– Вот мы говорим: Черчилль, конформизм, коллаборационизм, – сказал Я. – Удалось ли бы нацистскую Германию обезвредить одной только “полицейской операцией в Европе”, еще требуется доказать, а вот на Большевистскую Империю никто не нападал, кроме нацистов, конечно. И она через семьдесят лет сама рухнула. Так, может быть, правы конформисты и коллаборационисты? Лучше переждать?

  – После Отца Народов, может быть, и правы, – сказал Б., – а при нем и до него большевики могли бы по трубопроводу в Европу кровь гнать вместо нефти и газа.

  – Интервенция Европы в Большевистскую Россию тоже, скорее всего, захлебнулась бы в крови – слишком многим показалось тогда, что настало их время, – ответил Я.

  – Между прочим, – сказала вечно трезвая Баронесса, – если бы Америка воевала с Империей Зла, бомбы сыпались бы прямо на наши головы.

  Мысль о справедливой бомбе, по ошибке упавшей в колодец двора на Гороховой (в его детстве – Дзержинского), куда он входил, держа за руку младшую сестру, даже для решительного Б. мало переносима.

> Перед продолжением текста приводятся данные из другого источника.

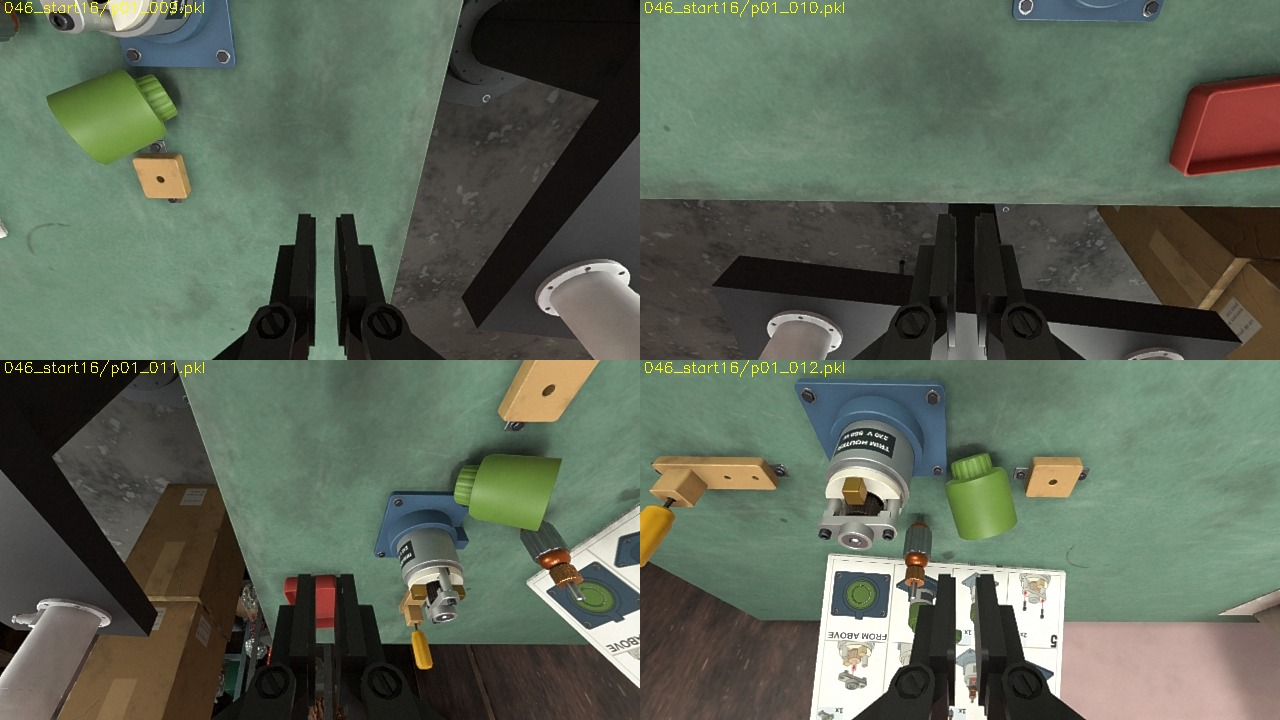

  – Но ведь они же, по сути, всегда были правы, – говорит он об Америке, но в голосе его недостает на сей раз его обычной задиристости.

  – И что же, – иронизирует Я., – единственное послание, которое может отправить в Большой Мир уважаемый Кнессет, – это что жизнь сложна и дьявол его знает, что с ней делать?

  Кнессет Зеленого Дивана, несколько запутавшийся в идеологии, решает, что неплохо бы ему проветриться. Кнессет набивается в одну машину, и А. выруливает на дорогу Иерусалим – Тель-Авив в направлении Тель-Авива, то есть в направлении моря.